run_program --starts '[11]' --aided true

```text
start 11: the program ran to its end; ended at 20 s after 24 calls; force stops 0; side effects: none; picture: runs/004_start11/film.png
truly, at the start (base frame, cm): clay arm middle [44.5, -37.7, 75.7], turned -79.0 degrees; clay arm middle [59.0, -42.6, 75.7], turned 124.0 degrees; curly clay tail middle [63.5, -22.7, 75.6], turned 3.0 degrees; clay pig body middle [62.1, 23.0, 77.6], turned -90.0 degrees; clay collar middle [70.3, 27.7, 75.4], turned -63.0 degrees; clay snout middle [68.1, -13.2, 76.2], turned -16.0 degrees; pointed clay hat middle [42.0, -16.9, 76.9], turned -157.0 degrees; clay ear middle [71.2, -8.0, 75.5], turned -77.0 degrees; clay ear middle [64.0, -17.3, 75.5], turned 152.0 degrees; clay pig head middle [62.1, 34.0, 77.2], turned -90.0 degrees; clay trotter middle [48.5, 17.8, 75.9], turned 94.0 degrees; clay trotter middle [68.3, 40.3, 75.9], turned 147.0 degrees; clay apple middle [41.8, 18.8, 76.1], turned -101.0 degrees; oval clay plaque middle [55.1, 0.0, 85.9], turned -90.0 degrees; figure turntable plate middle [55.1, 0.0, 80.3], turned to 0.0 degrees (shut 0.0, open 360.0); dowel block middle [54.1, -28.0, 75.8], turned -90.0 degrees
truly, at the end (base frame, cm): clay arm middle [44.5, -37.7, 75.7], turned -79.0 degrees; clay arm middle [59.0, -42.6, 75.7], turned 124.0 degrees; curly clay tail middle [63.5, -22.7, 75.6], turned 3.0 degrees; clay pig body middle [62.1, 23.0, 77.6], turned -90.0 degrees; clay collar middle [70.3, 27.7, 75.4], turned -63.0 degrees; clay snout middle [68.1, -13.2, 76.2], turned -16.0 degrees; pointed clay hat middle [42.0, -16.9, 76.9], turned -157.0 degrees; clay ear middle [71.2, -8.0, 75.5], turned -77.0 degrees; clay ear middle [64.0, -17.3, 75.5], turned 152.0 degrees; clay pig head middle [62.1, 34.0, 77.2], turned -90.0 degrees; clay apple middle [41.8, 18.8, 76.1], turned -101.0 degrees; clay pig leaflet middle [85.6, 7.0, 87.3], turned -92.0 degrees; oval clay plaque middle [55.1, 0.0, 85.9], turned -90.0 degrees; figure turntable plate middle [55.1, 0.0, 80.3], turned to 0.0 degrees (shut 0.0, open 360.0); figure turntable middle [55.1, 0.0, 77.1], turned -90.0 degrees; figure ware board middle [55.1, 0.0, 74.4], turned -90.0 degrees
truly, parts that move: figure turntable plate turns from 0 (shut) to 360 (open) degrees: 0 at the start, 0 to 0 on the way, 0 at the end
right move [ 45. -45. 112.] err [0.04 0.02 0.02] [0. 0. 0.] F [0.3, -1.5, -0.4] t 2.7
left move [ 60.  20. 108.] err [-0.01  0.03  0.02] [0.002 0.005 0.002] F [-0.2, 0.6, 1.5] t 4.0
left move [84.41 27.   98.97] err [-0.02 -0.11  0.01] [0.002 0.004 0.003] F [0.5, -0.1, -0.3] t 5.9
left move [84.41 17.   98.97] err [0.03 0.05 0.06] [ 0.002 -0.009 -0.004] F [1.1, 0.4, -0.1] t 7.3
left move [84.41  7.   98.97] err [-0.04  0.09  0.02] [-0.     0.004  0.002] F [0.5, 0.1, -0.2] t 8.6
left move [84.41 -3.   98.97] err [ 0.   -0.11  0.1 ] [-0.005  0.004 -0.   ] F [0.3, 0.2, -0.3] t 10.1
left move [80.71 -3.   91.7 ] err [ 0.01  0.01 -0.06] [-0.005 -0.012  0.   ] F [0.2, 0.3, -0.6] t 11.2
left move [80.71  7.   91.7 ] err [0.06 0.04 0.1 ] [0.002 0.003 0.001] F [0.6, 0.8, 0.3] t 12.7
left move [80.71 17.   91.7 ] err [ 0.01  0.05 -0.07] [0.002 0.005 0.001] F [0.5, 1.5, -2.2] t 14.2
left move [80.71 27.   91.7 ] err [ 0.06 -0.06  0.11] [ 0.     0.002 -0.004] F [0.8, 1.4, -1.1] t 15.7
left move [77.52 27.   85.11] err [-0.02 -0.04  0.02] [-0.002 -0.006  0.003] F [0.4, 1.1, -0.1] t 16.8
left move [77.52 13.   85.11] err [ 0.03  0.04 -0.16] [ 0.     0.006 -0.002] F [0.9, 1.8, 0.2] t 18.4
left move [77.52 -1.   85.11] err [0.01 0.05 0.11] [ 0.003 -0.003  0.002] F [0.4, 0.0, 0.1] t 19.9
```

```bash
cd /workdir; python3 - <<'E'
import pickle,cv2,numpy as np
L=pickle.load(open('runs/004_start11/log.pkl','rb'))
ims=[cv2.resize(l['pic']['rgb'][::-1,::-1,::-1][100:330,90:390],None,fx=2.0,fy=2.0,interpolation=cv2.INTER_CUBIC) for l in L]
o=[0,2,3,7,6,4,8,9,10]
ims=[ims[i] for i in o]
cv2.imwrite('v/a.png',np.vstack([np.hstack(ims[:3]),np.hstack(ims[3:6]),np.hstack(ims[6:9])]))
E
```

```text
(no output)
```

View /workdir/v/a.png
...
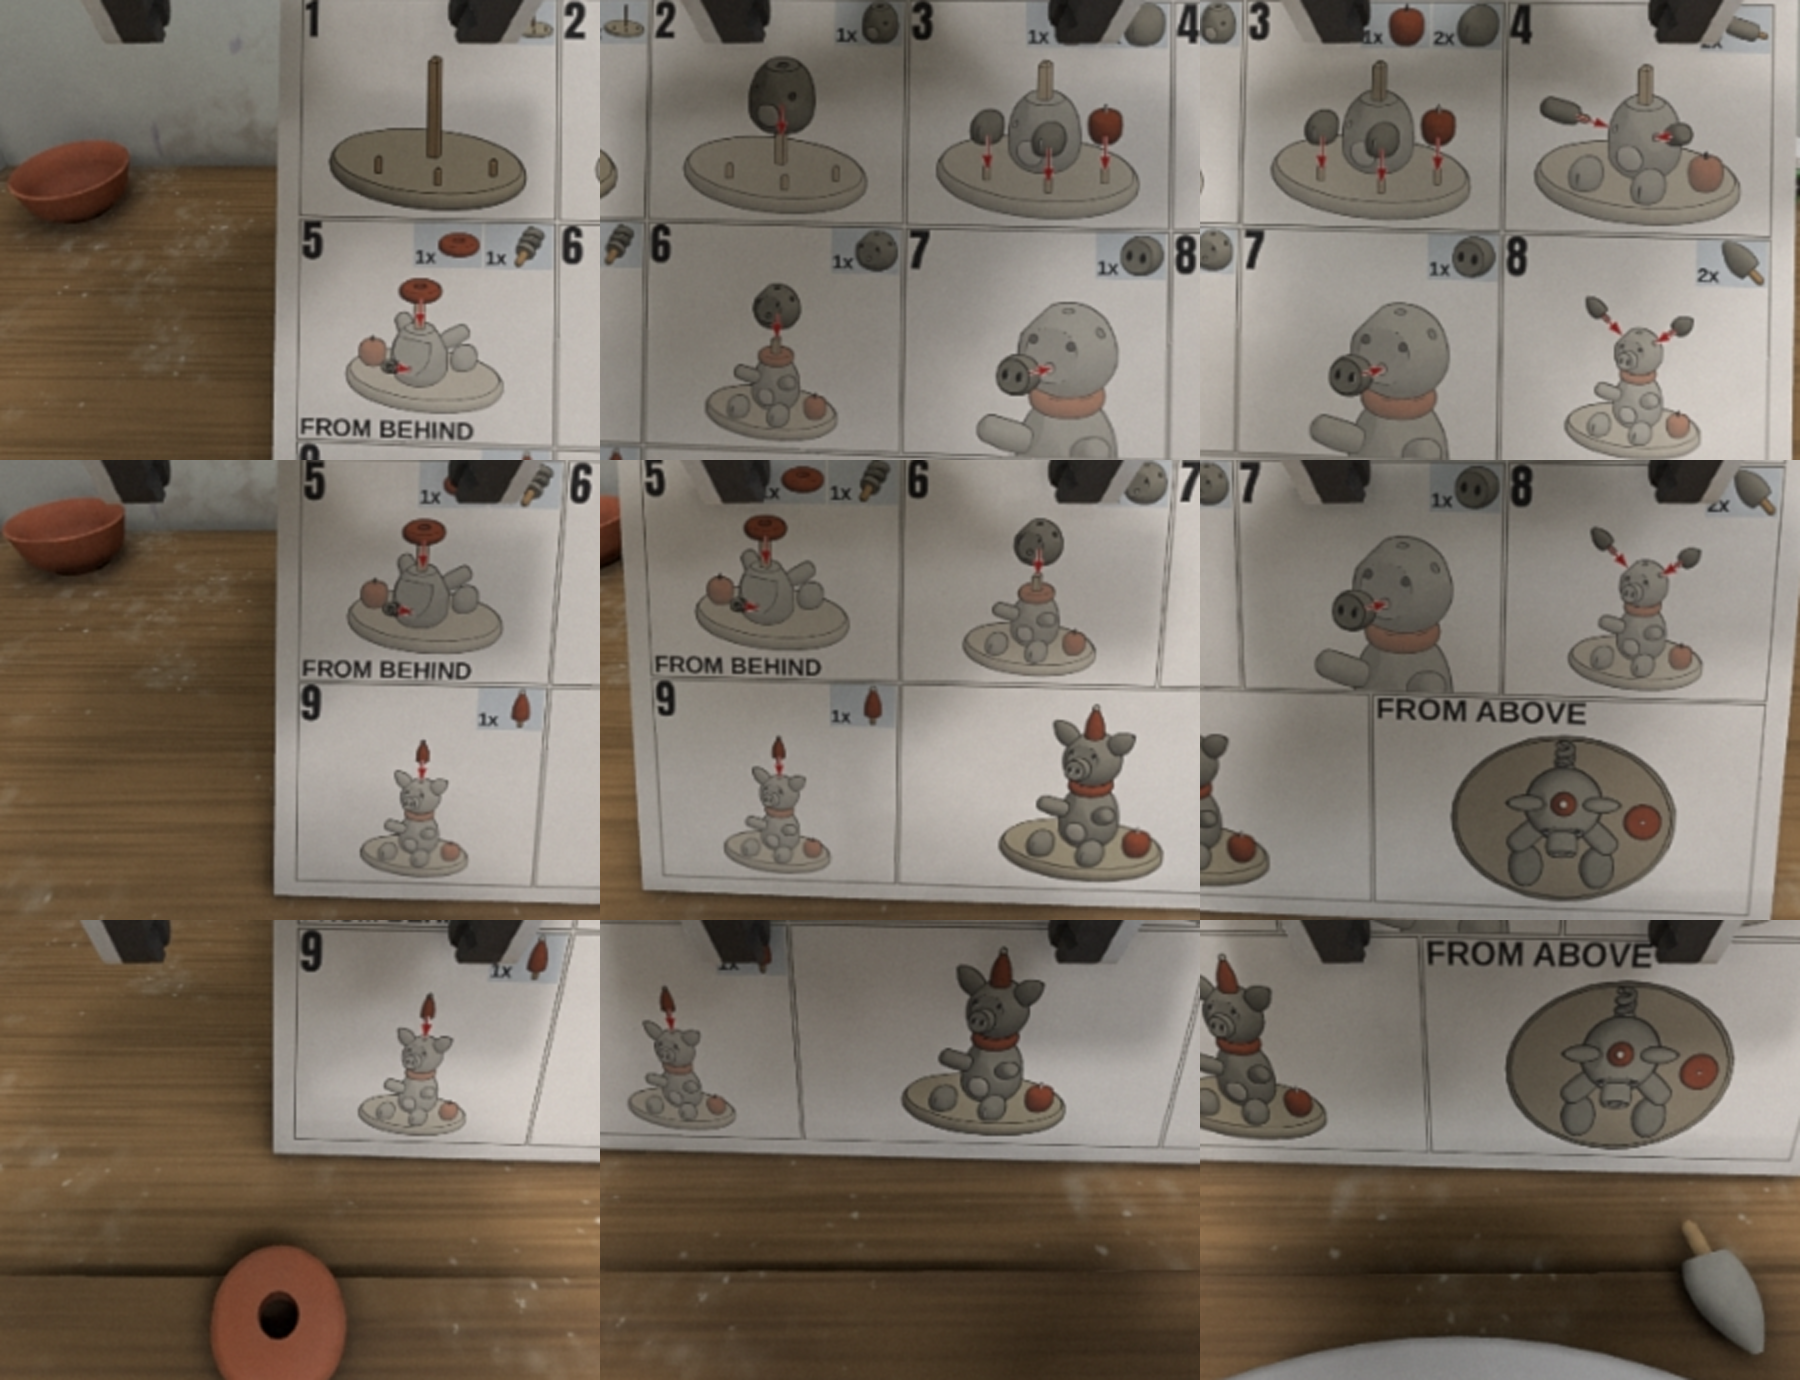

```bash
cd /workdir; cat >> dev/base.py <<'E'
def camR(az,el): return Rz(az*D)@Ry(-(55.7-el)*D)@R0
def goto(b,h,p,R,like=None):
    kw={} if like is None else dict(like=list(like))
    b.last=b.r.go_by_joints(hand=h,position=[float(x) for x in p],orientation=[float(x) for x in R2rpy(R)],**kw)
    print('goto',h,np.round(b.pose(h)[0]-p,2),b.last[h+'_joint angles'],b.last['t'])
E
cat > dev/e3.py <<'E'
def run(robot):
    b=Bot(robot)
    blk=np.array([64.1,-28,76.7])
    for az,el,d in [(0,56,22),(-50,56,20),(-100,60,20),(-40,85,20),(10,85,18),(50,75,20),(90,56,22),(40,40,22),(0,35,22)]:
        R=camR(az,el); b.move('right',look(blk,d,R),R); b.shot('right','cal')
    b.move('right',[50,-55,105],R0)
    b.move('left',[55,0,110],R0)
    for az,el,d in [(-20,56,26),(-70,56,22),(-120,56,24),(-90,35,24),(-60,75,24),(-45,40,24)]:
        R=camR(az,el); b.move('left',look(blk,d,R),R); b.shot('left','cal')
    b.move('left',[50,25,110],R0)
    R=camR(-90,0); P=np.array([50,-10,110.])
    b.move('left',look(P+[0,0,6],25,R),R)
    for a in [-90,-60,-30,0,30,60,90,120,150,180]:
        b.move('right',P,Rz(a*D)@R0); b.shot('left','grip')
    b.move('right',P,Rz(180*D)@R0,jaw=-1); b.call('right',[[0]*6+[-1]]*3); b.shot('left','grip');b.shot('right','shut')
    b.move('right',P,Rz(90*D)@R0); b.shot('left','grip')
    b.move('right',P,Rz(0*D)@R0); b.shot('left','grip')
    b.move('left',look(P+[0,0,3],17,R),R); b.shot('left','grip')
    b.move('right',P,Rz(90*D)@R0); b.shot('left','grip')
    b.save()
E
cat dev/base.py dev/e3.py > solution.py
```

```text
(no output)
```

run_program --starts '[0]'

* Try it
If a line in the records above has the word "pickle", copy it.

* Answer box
import pickle,cv2,numpy as np
L=pickle.load(open('runs/004_start11/log.pkl','rb'))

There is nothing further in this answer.